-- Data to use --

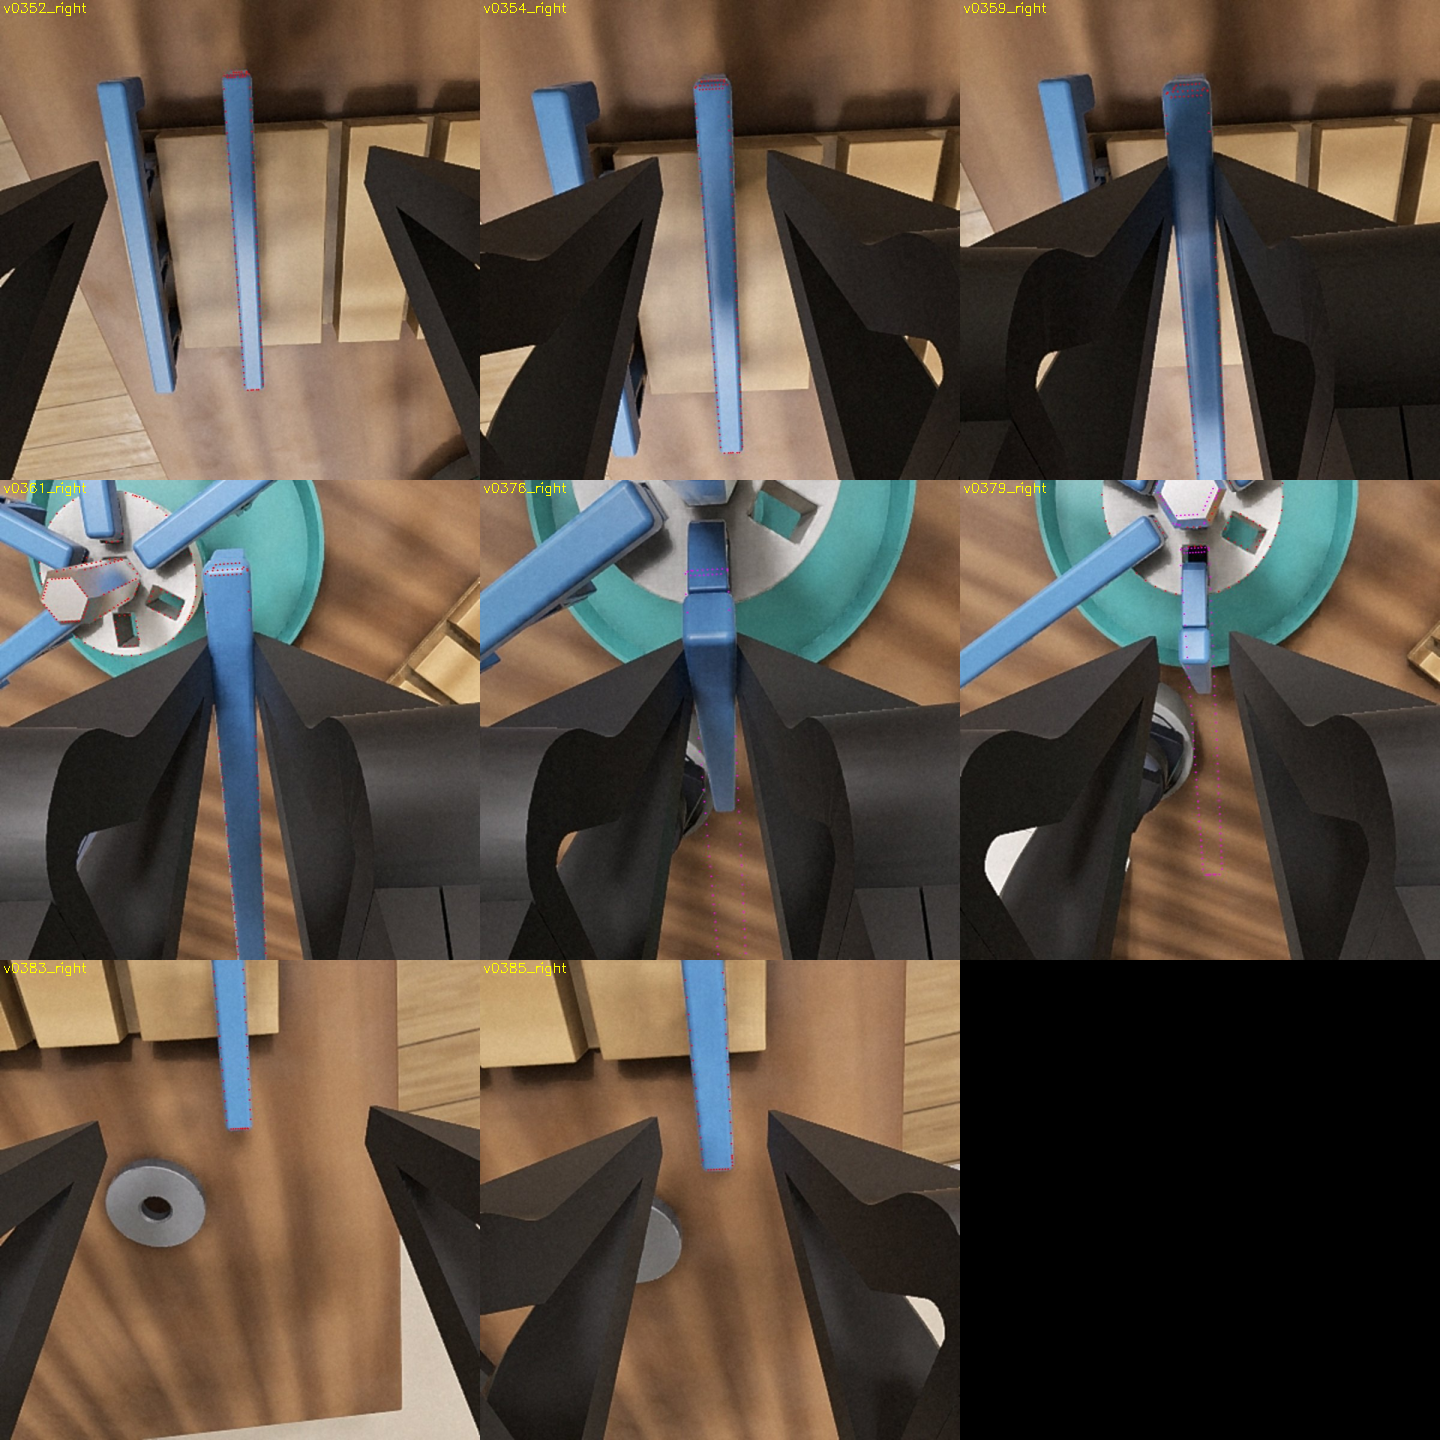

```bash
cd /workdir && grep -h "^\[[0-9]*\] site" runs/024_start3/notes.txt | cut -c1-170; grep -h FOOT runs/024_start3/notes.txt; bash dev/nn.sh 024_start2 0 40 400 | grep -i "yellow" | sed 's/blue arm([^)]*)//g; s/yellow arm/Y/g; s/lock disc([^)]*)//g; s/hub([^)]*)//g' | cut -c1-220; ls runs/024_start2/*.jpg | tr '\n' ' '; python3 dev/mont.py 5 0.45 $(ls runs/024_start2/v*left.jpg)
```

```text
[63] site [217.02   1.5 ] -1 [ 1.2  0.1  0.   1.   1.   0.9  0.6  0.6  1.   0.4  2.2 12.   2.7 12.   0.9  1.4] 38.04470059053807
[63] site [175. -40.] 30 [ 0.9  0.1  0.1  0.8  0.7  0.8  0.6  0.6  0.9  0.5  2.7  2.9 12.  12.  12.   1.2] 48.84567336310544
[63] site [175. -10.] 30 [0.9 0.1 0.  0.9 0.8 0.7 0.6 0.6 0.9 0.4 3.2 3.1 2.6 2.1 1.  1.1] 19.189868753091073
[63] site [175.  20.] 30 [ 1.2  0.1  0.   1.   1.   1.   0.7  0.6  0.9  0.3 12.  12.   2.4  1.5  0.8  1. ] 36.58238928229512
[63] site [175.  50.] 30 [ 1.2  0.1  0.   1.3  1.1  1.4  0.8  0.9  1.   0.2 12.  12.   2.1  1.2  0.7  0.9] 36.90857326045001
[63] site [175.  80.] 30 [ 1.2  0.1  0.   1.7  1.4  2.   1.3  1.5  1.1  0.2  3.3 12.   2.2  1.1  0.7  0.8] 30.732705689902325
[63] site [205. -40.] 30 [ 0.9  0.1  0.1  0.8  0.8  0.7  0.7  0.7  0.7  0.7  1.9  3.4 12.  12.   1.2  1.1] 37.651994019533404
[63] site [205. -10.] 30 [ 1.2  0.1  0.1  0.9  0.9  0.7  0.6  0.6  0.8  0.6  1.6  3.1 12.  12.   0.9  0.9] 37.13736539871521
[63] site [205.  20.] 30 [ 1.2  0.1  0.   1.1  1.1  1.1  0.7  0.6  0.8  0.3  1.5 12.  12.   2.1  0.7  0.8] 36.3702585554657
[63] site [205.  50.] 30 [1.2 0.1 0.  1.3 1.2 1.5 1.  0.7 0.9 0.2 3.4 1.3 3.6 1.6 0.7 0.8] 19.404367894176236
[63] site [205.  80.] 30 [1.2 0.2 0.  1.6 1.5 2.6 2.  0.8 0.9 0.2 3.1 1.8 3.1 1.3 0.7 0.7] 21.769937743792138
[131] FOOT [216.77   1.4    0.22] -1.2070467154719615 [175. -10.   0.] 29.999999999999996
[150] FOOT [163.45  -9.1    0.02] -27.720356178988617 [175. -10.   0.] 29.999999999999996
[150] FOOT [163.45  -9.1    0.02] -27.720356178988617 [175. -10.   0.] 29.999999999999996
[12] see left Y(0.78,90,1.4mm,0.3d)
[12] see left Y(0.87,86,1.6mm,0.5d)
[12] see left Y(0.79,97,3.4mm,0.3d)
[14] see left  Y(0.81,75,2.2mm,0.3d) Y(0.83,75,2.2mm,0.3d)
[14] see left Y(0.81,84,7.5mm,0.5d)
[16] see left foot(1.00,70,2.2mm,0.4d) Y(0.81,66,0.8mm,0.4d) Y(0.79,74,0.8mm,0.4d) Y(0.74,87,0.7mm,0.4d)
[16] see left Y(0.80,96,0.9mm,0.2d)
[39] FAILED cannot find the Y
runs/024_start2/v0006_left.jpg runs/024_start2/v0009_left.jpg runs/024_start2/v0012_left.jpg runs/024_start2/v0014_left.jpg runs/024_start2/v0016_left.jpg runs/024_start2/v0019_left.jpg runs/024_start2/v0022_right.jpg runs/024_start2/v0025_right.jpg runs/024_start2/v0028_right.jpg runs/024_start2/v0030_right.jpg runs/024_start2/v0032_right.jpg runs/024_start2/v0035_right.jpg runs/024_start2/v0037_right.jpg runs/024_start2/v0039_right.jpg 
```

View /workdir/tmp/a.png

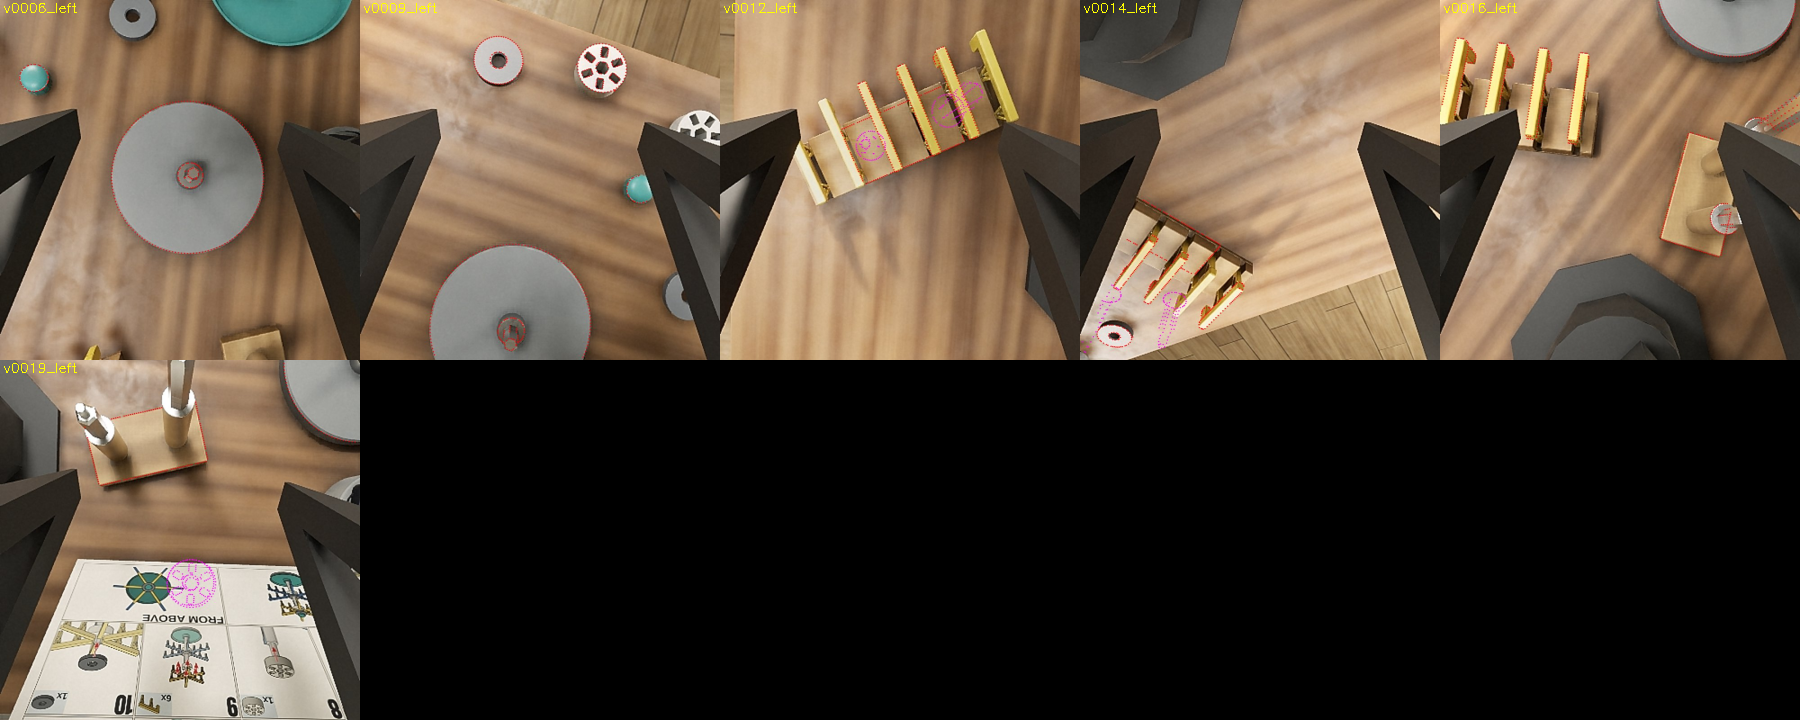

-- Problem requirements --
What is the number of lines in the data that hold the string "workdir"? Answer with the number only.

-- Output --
2